When the Bentryns decided to retire, Wittick worried that her entire life might be caving in. By this time, the Bainbridge Island Vineyards & Winery had moved from near the ferry dock to about four miles away on Day Road.
“I was an employee for more than 26 years, and I also lived on the farm where our vineyards are and the winery is,” she said. “So the thought of all that going away and getting bulldozed and ripped out was really hard for me to take because I helped plant a lot of them.”
She quickly sized up her options. The most viable was to create a new business with a different structure. Employees became owners, and local fans became investors. The winery reopened in December 2013, rebranded as Bainbridge Vineyards, complete with a new logo.
The paperwork, sale and transfer of the winery was a nightmare, especially for someone who prefers to keep her hands in the soil.
“It definitely took a lot of paperwork – way more than I was prepared to do,” she said. “When I think back on it, I don’t know if I could go through it again. I’m glad I’m on the other side of it now.”
So now she can focus on the farming. It’s an idyllic life. She is one of the few grape growers in the state who can smell the salt air while amid her vines. If she so chooses, she can catch a ferry and be in the Pike Place Market or at a Mariners game in less than an hour.
Not that she has much time for that.
“It sounds ideal,” she said. “I do work seven days a week, often 14-hour days, so there’s not a lot of time for a vacation.”
But Wittick doesn’t mind.
“I love the opportunity to be outside.”
The Bentryns still live on the farm, just steps away from the winery building.
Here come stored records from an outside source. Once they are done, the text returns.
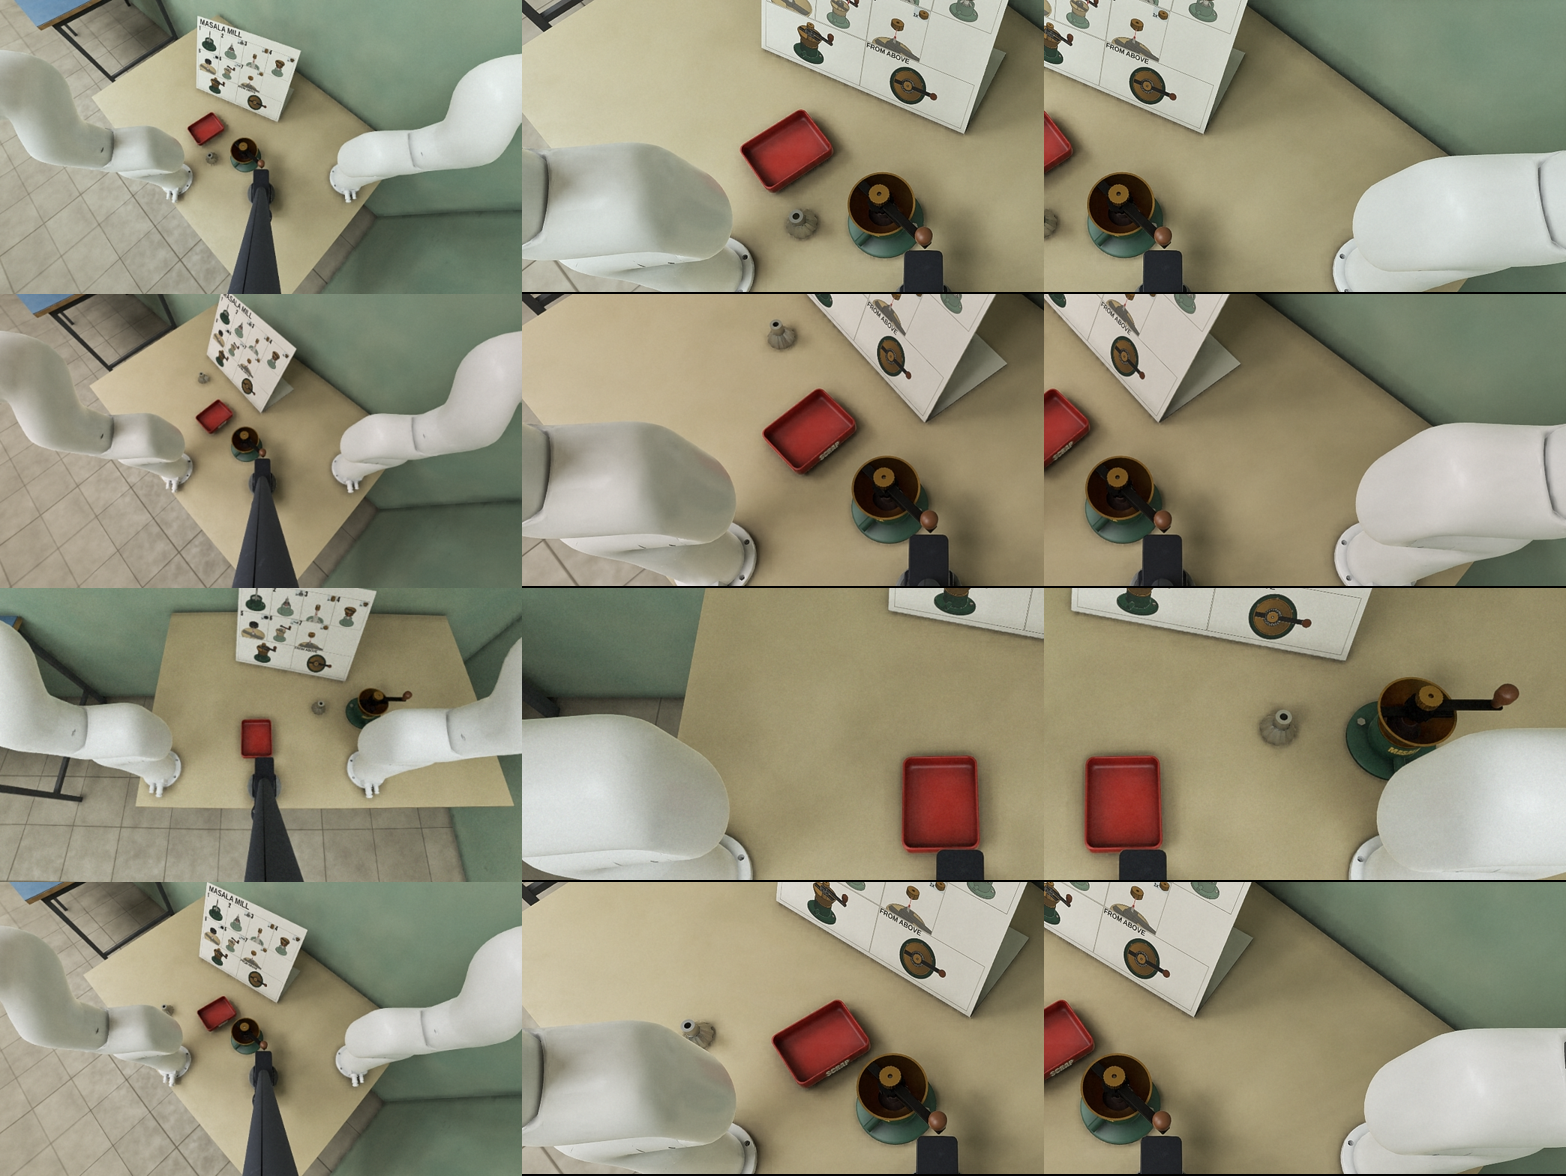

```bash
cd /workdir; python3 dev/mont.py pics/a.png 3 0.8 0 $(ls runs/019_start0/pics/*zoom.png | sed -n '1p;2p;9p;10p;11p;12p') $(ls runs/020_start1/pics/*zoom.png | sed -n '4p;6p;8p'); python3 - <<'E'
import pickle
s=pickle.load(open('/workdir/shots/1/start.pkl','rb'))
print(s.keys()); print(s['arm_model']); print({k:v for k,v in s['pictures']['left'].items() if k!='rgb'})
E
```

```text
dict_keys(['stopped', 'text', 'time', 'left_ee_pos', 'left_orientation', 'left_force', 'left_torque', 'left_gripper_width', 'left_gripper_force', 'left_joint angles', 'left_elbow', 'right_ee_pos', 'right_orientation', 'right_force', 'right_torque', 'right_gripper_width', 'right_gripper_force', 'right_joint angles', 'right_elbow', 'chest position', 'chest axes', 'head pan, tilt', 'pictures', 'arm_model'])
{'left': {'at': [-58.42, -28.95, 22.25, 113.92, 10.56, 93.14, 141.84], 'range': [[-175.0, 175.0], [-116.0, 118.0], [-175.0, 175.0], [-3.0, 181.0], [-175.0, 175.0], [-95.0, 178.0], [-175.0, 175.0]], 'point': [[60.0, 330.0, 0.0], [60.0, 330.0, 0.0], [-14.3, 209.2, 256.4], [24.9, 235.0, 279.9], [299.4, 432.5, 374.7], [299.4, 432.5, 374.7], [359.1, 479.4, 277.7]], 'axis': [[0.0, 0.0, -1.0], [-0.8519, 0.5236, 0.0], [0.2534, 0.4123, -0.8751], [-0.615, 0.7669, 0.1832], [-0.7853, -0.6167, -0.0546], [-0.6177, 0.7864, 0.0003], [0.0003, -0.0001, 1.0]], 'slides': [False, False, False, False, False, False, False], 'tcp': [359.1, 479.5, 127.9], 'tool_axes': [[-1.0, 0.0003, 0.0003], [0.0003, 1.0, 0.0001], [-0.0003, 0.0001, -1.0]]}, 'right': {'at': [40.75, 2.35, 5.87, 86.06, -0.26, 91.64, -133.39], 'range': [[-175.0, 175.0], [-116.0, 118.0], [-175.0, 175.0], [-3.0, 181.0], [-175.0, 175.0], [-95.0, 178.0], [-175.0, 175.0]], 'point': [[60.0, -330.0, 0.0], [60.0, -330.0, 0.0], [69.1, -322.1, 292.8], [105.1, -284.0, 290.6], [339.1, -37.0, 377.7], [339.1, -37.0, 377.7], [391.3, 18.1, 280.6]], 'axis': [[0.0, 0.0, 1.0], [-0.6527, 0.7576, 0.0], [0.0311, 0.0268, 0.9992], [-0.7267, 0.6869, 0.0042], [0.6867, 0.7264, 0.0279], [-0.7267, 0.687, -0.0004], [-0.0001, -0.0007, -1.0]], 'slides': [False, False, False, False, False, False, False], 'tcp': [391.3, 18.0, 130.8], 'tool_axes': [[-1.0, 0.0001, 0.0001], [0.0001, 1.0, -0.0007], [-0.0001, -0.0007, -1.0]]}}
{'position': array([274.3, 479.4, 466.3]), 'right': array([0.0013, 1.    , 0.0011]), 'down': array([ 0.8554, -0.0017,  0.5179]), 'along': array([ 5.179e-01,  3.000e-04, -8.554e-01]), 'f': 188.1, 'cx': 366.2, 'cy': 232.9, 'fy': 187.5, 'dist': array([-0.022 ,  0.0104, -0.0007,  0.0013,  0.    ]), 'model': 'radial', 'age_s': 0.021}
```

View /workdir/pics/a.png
They’re there for moral and technical support as needed. They still love strolling through the farm, lovingly checking the vines they’ve nurtured for years. Time and perhaps no longer having the pressure of running a small business have mellowed them, though they still feistily promote the idea of everything local.
Last year, Bainbridge Vineyards became a certified organic farm, and it includes other crops, including raspberries, pumpkins, potatoes, garlic, lettuce and other vegetables.
“It’s just because I’ve always liked to grow things,” Wittick said.
She and her team craft about 2,000 cases of delicious, fresh, local wines. While a small amount is sold through other retails, the majority of Bainbridge Vineyards wines goes directly to consumers through the tasting room (open noon to 5 p.m. weekends) and at farmers markets.
Wittick encourages wine fans to pack a picnic, hop on the Bainbridge ferry and enjoy a leisurely time tasting wine and strolling through this little slice of paradise.
Andy,
You captured perfectly the guts and the glory of Bainbridge Vineyards.
I expect that Bainbridge Vineyards is poised for a successful run for well into the next dozen years.
Betsey and Robin are a dynamic pair.
And, oh yeah, the wines are terrific; everything they are cut out to be: lighter alcohol, intense fruit aromas and flavors, and just darn beautiful. Give me a plate of mussels cooked in Siegerrebe and shallots with a bottle of their current Siegerrebe.